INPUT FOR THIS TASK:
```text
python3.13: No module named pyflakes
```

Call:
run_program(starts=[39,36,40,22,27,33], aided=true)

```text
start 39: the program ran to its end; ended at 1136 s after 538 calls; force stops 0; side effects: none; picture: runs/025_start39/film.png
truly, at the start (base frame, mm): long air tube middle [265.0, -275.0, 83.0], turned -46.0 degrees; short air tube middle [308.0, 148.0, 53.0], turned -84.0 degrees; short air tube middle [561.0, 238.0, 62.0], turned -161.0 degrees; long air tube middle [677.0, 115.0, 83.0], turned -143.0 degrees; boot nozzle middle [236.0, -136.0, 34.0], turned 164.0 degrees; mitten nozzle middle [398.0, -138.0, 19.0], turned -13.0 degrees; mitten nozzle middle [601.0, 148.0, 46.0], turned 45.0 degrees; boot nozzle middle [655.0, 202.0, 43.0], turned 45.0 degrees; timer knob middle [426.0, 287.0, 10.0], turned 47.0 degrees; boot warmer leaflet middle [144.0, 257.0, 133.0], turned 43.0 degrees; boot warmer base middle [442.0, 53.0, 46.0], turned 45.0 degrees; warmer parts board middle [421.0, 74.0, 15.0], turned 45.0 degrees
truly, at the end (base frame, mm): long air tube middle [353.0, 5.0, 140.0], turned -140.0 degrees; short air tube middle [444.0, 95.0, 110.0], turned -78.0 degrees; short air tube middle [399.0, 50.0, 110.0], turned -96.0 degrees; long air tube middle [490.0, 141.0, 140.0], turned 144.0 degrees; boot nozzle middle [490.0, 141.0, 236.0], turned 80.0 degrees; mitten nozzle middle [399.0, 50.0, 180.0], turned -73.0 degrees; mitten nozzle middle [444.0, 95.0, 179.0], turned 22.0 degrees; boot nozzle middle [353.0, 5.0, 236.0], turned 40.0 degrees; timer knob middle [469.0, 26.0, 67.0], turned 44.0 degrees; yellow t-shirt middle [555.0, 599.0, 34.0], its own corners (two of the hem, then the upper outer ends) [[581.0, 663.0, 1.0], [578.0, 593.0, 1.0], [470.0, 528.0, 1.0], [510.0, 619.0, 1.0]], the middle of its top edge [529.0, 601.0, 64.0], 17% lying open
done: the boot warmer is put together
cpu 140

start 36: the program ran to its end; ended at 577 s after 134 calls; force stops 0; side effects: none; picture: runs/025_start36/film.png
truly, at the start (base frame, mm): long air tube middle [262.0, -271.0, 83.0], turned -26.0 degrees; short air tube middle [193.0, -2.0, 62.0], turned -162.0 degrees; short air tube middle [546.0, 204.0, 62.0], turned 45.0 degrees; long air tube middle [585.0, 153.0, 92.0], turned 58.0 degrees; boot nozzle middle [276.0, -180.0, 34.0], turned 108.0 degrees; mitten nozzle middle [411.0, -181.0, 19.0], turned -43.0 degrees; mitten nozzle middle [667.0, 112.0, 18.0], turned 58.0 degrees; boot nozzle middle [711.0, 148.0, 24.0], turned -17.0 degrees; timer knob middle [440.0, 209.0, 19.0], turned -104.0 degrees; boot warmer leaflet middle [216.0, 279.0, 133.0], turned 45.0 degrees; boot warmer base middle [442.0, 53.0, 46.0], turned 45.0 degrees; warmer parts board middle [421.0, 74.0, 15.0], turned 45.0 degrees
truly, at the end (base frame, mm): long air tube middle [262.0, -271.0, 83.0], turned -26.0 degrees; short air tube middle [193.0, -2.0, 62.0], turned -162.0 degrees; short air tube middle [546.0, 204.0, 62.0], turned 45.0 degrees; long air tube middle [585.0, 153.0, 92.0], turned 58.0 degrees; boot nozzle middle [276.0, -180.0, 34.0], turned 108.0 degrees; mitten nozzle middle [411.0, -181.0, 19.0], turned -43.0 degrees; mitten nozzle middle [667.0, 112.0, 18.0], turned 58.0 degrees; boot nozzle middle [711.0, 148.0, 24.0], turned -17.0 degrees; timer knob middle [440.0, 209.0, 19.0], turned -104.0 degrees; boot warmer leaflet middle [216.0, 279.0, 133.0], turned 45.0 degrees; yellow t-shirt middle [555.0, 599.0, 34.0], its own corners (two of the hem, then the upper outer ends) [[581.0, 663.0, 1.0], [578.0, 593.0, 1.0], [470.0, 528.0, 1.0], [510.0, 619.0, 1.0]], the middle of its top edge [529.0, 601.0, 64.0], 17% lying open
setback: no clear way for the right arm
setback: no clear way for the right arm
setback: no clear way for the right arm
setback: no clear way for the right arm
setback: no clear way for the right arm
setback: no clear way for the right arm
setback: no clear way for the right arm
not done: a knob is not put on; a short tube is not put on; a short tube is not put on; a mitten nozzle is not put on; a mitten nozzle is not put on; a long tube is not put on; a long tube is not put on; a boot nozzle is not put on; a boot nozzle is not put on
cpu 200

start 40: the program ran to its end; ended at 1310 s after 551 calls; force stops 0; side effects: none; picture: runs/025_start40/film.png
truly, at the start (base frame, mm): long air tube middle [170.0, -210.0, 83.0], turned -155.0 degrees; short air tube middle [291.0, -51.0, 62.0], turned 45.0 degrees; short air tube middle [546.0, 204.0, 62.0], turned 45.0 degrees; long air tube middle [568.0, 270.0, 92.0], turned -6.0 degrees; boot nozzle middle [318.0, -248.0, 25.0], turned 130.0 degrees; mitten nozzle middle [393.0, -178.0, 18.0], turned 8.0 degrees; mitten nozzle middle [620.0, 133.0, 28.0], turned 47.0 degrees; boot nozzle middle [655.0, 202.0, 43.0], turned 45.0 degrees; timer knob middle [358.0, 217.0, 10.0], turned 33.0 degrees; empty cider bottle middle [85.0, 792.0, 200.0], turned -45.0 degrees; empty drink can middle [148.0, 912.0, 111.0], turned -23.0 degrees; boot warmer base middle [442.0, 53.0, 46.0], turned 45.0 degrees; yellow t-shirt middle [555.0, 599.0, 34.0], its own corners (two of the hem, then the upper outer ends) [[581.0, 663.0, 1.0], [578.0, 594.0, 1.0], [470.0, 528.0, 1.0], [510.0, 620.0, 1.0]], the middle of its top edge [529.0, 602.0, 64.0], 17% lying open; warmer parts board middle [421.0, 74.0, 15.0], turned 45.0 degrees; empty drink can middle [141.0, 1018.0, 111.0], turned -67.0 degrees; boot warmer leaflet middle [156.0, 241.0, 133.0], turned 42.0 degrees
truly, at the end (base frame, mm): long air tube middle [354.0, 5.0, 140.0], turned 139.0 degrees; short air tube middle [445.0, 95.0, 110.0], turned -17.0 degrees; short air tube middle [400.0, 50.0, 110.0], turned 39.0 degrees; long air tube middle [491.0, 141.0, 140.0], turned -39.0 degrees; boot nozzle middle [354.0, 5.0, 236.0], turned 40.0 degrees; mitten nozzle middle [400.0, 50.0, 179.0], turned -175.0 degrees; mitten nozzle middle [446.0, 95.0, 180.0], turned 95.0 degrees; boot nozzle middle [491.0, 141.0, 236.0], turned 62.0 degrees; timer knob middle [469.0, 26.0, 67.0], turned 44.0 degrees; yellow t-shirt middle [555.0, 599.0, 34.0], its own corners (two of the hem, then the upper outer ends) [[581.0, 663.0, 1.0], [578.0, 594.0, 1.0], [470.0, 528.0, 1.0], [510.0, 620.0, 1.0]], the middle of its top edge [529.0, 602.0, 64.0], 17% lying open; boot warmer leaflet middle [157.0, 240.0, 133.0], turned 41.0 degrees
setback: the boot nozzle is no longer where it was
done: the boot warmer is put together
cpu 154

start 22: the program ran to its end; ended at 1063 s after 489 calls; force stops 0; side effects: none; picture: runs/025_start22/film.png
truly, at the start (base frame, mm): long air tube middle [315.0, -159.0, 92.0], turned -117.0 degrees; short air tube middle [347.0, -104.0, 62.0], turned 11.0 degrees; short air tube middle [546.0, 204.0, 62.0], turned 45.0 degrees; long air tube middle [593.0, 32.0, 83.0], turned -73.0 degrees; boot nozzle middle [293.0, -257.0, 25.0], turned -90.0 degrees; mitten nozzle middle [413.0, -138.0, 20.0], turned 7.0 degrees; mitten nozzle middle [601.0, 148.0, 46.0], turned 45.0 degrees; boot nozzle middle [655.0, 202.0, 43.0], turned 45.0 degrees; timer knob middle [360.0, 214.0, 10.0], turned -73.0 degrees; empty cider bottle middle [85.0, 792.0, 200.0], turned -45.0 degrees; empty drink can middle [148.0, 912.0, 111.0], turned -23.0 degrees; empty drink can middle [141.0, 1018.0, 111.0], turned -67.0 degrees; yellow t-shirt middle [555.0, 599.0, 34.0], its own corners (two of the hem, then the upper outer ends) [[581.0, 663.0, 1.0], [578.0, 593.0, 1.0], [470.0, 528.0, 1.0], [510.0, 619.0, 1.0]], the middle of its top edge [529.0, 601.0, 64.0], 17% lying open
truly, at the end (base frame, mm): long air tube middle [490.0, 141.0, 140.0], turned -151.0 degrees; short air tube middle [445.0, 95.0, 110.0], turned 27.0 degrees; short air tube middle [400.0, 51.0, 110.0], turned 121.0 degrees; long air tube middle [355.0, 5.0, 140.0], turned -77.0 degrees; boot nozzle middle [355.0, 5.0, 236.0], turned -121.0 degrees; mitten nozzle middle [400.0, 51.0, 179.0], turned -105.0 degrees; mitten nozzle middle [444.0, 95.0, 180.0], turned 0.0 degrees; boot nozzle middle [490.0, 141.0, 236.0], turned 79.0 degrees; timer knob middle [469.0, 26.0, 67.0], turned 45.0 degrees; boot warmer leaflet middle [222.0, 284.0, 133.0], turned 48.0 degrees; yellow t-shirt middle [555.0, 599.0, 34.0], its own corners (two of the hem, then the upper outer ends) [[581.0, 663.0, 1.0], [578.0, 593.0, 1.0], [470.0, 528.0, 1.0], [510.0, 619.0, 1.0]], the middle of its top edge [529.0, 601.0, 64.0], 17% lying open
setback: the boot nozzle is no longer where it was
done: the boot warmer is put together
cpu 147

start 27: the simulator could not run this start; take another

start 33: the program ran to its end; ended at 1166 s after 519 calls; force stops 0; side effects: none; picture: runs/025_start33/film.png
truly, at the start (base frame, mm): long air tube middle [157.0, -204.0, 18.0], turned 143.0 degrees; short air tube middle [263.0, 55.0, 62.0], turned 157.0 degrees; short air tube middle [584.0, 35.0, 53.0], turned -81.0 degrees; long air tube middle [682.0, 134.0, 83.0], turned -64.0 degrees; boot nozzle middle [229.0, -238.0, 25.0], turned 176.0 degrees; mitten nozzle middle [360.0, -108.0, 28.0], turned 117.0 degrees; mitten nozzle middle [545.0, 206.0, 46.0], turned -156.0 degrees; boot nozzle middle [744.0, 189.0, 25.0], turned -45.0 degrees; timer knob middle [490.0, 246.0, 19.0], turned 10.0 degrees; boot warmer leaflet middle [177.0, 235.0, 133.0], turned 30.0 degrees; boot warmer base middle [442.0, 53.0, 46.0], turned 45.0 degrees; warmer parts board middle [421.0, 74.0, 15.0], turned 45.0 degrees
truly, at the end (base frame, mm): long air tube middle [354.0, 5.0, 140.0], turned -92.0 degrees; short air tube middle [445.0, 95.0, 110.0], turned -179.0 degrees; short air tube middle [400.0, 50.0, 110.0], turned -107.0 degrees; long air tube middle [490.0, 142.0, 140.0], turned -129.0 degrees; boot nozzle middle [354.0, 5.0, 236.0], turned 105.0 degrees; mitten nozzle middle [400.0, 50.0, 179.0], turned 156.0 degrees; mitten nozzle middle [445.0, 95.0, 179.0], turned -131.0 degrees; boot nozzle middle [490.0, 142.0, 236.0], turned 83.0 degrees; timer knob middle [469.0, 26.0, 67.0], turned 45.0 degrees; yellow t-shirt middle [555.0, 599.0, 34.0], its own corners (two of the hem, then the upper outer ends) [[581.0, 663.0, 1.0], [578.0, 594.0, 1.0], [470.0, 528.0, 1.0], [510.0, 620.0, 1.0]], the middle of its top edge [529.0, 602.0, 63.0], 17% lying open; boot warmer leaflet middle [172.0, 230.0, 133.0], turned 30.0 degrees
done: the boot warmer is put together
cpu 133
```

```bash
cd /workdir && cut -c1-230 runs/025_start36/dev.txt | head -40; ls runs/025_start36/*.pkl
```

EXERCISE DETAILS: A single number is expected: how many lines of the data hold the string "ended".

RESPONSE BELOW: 5